Sin embargo, la preocupación por el repunte en el número de casos de infectados COVID me llevó a volver a estar pendiente de la situación sanitaria y política que atravesamos, y en ella se me “revelaron”, de alguna forma, dos tipos de personajes que, a mi juicio, entorpecen mucho la convivencia social y la misma lucha contra el coronavirus: los tergiversadores y los bocazas. Y aunque me hubiera gustado comenzar escribiendo de los segundos, creo que los primeros son de mucha más actualidad e importancia en este momento. Así que empiezo por ellos.

Uno de los grupos que más nos ha hecho sufrir a quienes seguimos con preocupación la infección por COVID es el de los negacionistas de la infección en sí o de la idoneidad de la medidas de protección que se promueven desde las autoridades sanitarias. Aprovechando las posibilidades que ofrece la ciencia, a las que luego me referiré, picotean de aquí y de allá para obtener argumentos oposicionistas a cualquier cosa que se mueva en torno a la infección.

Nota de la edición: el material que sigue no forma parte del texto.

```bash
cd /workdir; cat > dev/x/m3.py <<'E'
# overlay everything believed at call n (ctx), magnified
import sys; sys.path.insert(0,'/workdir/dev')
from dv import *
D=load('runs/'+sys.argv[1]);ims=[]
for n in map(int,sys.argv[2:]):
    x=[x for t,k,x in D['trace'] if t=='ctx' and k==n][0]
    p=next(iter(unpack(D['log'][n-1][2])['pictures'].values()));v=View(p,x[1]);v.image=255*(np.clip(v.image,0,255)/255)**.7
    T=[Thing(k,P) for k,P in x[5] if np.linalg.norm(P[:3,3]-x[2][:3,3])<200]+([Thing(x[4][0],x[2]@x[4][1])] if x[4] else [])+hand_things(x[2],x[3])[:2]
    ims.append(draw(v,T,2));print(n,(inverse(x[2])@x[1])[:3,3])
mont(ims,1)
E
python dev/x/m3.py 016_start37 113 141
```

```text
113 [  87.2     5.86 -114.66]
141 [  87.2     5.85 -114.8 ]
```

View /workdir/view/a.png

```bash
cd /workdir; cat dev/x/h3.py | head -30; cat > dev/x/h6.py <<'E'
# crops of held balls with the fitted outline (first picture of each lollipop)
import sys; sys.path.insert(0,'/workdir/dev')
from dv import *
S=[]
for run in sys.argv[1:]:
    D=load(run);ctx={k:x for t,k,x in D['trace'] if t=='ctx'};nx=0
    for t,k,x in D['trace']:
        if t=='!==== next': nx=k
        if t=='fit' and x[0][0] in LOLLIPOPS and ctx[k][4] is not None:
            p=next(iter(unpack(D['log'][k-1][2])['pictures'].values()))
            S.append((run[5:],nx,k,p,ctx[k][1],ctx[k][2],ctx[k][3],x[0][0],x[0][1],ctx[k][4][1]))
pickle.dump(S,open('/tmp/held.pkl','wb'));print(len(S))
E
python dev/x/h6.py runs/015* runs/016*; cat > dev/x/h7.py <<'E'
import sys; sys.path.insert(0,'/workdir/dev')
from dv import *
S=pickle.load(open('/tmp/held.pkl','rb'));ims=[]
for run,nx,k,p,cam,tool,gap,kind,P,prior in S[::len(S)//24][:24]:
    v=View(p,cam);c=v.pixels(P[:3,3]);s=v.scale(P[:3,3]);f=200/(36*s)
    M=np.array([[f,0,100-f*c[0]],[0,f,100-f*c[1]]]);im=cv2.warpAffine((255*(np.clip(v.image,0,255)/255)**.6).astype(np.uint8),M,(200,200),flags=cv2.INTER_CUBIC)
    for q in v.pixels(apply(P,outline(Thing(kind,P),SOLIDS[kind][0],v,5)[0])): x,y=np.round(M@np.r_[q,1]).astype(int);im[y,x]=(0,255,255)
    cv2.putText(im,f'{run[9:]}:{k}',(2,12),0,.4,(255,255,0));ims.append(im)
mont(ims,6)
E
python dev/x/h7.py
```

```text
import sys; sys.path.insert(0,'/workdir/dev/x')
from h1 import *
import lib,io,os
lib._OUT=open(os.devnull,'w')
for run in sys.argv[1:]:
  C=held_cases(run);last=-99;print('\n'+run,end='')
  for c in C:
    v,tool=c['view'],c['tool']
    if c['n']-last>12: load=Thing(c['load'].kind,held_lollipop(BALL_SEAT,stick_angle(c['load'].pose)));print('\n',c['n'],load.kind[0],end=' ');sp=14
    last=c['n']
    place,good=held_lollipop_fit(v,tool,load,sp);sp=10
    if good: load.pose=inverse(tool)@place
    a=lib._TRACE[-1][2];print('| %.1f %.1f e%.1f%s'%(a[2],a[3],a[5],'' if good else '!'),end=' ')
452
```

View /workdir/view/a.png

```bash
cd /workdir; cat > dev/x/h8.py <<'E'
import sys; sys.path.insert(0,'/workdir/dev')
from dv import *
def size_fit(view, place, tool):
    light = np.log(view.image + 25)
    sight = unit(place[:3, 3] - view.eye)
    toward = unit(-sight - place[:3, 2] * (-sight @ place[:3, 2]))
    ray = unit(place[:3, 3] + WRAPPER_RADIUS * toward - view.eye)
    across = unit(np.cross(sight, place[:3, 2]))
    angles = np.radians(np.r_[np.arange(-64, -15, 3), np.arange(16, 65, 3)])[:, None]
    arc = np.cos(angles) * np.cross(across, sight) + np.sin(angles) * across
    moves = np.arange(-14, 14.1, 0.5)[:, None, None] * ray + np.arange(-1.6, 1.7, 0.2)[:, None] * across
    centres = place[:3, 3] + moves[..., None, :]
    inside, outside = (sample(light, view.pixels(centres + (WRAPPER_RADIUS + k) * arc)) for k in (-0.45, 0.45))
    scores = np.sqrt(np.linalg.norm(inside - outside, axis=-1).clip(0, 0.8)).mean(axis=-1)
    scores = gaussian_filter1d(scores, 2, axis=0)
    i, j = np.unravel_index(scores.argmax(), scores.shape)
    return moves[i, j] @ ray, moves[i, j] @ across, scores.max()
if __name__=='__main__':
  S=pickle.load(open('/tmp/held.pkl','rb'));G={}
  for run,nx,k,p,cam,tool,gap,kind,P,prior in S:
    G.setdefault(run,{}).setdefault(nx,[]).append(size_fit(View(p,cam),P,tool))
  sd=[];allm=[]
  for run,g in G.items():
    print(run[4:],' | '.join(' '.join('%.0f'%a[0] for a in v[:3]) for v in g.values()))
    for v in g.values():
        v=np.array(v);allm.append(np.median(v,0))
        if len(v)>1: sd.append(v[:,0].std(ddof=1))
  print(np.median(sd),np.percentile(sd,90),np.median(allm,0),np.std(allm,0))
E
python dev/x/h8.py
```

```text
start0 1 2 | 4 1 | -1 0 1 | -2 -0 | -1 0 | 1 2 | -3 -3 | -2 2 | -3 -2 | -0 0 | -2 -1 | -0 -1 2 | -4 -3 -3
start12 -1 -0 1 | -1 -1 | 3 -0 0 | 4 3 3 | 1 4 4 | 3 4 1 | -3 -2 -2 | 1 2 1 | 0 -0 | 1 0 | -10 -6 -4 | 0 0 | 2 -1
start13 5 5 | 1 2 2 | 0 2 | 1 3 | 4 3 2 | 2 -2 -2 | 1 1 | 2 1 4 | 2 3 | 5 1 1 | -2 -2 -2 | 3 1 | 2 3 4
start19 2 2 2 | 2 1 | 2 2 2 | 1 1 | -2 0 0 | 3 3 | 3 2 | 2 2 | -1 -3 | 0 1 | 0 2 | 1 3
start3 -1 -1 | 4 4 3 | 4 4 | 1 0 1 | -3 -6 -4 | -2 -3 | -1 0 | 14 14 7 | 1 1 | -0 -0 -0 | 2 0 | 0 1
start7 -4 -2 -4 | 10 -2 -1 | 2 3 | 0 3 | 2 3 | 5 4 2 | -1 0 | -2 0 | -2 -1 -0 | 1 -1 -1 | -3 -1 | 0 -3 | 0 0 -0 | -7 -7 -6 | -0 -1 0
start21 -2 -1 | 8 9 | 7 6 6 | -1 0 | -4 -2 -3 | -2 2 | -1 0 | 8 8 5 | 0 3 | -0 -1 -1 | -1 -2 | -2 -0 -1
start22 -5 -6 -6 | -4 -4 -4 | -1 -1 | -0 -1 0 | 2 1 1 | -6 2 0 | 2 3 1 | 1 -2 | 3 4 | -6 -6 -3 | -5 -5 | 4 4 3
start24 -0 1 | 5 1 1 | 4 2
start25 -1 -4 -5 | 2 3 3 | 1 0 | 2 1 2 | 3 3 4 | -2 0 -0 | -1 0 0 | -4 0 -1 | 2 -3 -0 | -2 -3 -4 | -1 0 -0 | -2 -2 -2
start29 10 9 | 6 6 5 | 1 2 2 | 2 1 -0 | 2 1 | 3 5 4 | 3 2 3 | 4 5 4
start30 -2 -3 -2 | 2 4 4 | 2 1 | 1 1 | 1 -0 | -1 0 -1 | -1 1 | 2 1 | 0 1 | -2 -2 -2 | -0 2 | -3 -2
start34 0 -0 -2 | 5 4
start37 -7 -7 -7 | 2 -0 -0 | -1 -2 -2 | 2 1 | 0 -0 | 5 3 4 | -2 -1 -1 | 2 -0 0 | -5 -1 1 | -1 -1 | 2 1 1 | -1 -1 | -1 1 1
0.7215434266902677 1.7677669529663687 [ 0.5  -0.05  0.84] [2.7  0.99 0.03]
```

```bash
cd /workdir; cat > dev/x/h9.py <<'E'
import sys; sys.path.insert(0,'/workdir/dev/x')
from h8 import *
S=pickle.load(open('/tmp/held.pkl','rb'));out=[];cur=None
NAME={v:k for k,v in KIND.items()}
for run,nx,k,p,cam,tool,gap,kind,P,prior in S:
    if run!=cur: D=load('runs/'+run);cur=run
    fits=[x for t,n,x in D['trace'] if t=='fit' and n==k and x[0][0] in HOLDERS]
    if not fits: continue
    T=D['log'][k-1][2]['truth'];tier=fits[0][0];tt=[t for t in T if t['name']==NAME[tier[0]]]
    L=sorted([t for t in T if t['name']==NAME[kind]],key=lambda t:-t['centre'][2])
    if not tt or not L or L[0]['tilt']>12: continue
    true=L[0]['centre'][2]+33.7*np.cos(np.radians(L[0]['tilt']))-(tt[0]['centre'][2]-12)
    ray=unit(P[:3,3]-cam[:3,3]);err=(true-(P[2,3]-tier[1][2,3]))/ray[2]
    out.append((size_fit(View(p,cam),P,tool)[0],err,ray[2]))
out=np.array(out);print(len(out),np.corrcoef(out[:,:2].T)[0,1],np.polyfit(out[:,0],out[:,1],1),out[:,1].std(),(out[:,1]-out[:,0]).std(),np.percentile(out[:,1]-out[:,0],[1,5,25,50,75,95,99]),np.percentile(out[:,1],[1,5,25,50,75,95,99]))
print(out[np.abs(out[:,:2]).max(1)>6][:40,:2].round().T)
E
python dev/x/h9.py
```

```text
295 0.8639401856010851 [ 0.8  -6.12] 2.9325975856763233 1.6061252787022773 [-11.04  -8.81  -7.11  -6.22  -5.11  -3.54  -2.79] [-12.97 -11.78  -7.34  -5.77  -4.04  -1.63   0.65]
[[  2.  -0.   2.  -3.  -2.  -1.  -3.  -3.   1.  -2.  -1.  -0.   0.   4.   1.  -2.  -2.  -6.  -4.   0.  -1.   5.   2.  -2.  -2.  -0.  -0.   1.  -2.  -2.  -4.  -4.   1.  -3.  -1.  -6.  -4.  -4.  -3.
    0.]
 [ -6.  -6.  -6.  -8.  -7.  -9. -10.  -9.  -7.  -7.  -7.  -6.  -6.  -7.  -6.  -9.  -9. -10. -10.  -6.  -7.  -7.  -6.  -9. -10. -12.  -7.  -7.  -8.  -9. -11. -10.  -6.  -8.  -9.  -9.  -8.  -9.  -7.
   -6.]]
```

Hace mucho tiempo que la ciencia ha dejado de pretender reflejar completamente la realidad.  No porque haya dejado de intentarlo, cuidado, sino porque ha descubierto que le es imposible, o al menos difícilmente alcanzable: la realidad siempre supera, siempre va más allá, de cualquier interpretación que la mente humana quiera hacerse de la misma. De ahí que se trabaje con hipótesis verificables, y que en la medida en que no son contradichas e integran coherentemente un modelo explicativo de la realidad, son útiles para actuar sobre ella.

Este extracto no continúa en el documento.